In 1884, in his book “The Man Versus the State,” the British philosopher Herbert Spencer noted that although most people no longer considered their religious beliefs to be infallible, and had stopped imposing them on others, they still acted on many other beliefs that were just as questionable.
“Though we no longer presume to coerce men for their spiritual good, we still think ourselves called upon to coerce them for their material good: not seeing that the one is as useless and as unwarrantable as the other,” Spencer said. “Innumerable failures seem, so far, powerless to teach this. Take up a daily paper and you will probably find [an editorial] exposing the corruption, negligence, or mismanagement of some State-department. Cast your eye down the next column, and it is not unlikely that you will read proposals for an extension of State-supervision. Yesterday came a charge of gross carelessness against the Colonial Office. To-day Admiralty bunglings are burlesqued. To-morrow brings the question, ‘Should there not be more coal-mine inspectors?’ Now there is a complaint that the Board of Health is useless; and now an outcry for more railway regulation.

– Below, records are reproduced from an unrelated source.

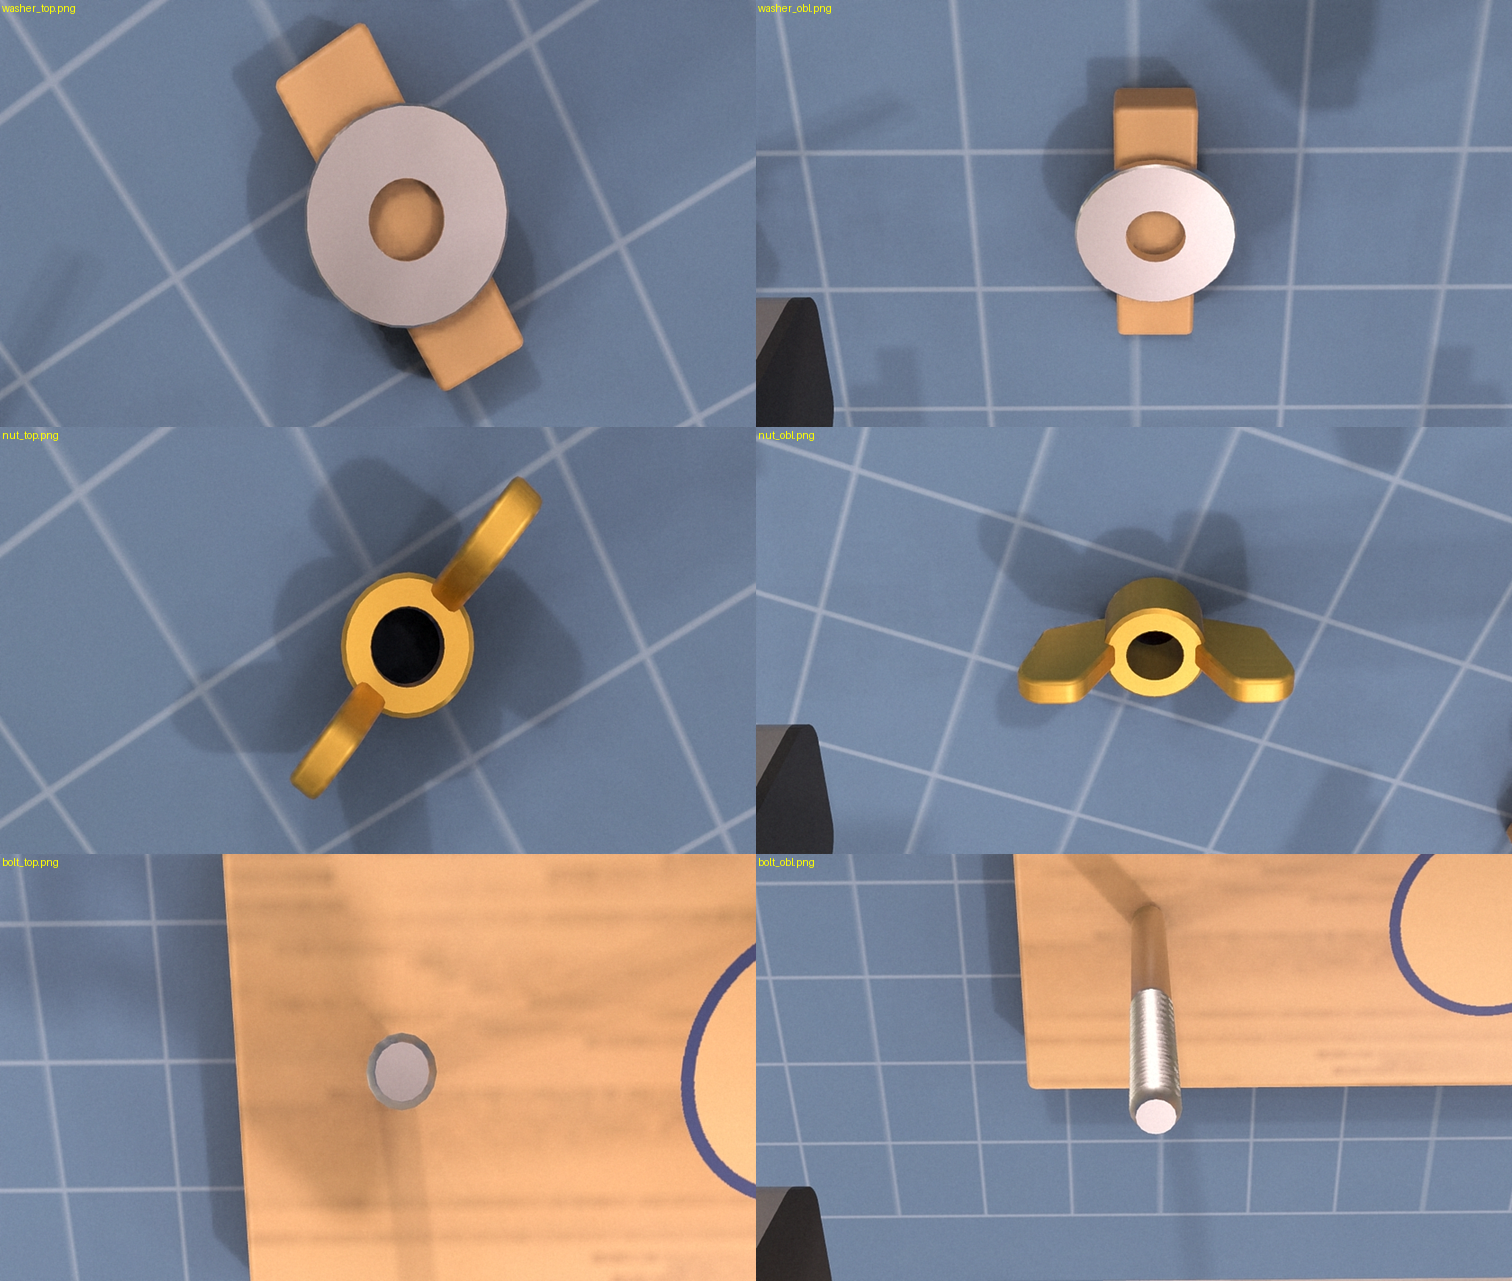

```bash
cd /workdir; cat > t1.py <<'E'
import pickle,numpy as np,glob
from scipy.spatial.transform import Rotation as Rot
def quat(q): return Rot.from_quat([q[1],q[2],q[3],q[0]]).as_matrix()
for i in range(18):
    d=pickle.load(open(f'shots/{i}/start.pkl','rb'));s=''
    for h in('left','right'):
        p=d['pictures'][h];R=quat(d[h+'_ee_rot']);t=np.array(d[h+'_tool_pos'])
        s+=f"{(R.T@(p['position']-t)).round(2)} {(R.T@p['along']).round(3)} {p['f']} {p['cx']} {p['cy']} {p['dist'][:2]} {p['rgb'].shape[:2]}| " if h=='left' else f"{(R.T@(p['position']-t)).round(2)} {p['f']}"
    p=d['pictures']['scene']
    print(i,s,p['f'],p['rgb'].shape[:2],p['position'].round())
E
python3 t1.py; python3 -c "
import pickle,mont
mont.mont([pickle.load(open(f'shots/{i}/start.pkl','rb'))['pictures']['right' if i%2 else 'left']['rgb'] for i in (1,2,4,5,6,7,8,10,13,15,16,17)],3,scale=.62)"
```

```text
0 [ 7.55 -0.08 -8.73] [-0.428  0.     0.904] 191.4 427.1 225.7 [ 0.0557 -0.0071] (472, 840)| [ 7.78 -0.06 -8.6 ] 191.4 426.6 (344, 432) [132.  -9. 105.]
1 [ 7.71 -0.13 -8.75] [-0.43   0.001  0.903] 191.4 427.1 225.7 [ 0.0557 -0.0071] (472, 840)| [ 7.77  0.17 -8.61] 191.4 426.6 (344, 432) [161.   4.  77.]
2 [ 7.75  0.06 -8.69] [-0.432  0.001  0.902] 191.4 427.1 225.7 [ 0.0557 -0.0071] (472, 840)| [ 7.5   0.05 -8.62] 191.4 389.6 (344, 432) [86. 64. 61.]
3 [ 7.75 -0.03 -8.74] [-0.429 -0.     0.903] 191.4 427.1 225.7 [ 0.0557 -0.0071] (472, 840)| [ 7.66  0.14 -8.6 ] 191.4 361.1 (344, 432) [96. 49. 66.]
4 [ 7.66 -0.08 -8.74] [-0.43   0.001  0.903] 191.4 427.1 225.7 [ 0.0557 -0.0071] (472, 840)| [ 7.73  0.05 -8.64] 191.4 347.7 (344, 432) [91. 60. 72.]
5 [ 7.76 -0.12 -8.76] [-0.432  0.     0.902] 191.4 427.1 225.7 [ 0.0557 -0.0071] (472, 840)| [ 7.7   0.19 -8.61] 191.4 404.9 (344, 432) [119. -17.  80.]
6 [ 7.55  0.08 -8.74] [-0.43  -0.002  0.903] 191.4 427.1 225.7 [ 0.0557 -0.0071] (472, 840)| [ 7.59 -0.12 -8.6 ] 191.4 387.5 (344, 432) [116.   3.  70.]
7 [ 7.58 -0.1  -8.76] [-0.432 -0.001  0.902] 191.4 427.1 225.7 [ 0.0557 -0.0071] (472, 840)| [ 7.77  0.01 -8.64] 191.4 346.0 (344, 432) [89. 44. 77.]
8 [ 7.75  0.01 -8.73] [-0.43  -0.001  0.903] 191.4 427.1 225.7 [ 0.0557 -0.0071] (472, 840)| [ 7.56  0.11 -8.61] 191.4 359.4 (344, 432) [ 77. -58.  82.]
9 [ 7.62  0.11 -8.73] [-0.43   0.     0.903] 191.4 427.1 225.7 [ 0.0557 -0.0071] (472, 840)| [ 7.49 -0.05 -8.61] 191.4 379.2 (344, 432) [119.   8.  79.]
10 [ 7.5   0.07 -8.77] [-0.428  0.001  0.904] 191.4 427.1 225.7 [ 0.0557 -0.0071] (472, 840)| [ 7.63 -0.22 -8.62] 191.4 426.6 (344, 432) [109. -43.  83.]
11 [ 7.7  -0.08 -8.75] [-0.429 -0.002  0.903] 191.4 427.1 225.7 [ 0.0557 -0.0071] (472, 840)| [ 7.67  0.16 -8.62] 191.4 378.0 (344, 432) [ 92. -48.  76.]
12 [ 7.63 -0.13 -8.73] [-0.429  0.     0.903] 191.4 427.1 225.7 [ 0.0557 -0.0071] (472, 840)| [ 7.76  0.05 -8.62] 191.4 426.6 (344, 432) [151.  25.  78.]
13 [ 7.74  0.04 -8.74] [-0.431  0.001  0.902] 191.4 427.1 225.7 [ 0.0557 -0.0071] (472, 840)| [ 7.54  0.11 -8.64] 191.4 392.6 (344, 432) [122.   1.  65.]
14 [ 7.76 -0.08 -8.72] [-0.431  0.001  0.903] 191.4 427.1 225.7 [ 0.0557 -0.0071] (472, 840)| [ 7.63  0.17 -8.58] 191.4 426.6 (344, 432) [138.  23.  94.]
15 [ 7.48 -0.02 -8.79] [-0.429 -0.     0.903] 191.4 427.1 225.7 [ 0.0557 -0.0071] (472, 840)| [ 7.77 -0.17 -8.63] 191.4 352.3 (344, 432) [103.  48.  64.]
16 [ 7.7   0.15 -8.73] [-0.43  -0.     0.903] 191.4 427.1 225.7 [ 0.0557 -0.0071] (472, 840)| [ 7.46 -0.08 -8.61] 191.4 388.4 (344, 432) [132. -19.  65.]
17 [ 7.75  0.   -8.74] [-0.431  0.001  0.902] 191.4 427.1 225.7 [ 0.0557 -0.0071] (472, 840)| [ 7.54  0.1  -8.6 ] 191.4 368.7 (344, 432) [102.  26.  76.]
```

While your ears are still ringing with denunciations of Chancery abuses, or your cheeks still glowing with indignation at some well-exposed iniquity of the Ecclesiastical Courts, you suddenly come upon suggestions for organizing ‘a priesthood of science.’ Here is a vehement condemnation of the police for stupidly allowing sight-seers to crush each other to death. You look for the corollary that official regulation is not to be trusted; when, instead, à propos of a shipwreck, you read an urgent demand for government-inspectors to see that ships always have their boats ready for launching. Thus, while every day chronicles a failure, there every day reappears the belief that it needs but an Act of Parliament and a staff of officers to effect any end desired. Nowhere is the perennial faith of mankind better seen. Ever since society existed Disappointment has been preaching, ‘Put not your trust in legislation’; and yet the trust in legislation seems scarcely diminished.” (My italics.)
According to Spencer, the public may “have read backwards the parable of the talents. Not to the agent of proved efficiency do they consign further duties, but to the negligent and blundering agent. Private enterprise has done much, and done it well. Private enterprise has cleared, drained, and fertilized the country, and built the towns; has excavated mines, laid out roads, dug canals, and embanked railways; has invented, and brought to perfection ploughs, looms, steam-engines, printing-presses, and machines innumerable; has built our ships, our vast manufactories, our docks; has established banks, insurance societies, and the newspaper press; has covered the sea with lines of steam-vessels, and the land with electric telegraphs. Private enterprise has brought agriculture, manufactures, and commerce to their present height, and is now developing them with increasing rapidity. Therefore, do not trust private enterprise. On the other hand, the State so fulfils its judicial function as to ruin many, delude others, and frighten away those who most need succor; its national defences are so extravagantly and yet inefficiently administered as to call forth almost daily complaint, expostulation, or ridicule; and as the nation’s steward, it obtains from some of our vast public estates a minus revenue. Therefore, trust the State.”
Wait. It gets worse.
“Ill as government discharges its true duties, any other duties committed to it are likely to be still worse discharged,” Spencer said. “To guard its subjects against aggression, either individual or national, is a straightforward and tolerably simple matter; to regulate, directly or indirectly, the personal actions of those subjects is an infinitely complicated matter. It is one thing to secure to each man the unhindered power to pursue his own good; it is a widely different thing to pursue the good for him. To do the first efficiently, the State has merely to look on while its citizens act; to forbid unfairness; to adjudicate when called on; and to enforce restitution for injuries. To do the last efficiently, it must become an ubiquitous worker — must know each man’s needs better than he knows them himself — must, in short, possess superhuman power and intelligence. Even, therefore, had the State done well in its proper sphere, no sufficient warrant would have existed for extending that sphere; but seeing how ill it has discharged those simple offices which we cannot help consigning to it, small indeed is the probability that it will discharge well offices of a more complicated nature.”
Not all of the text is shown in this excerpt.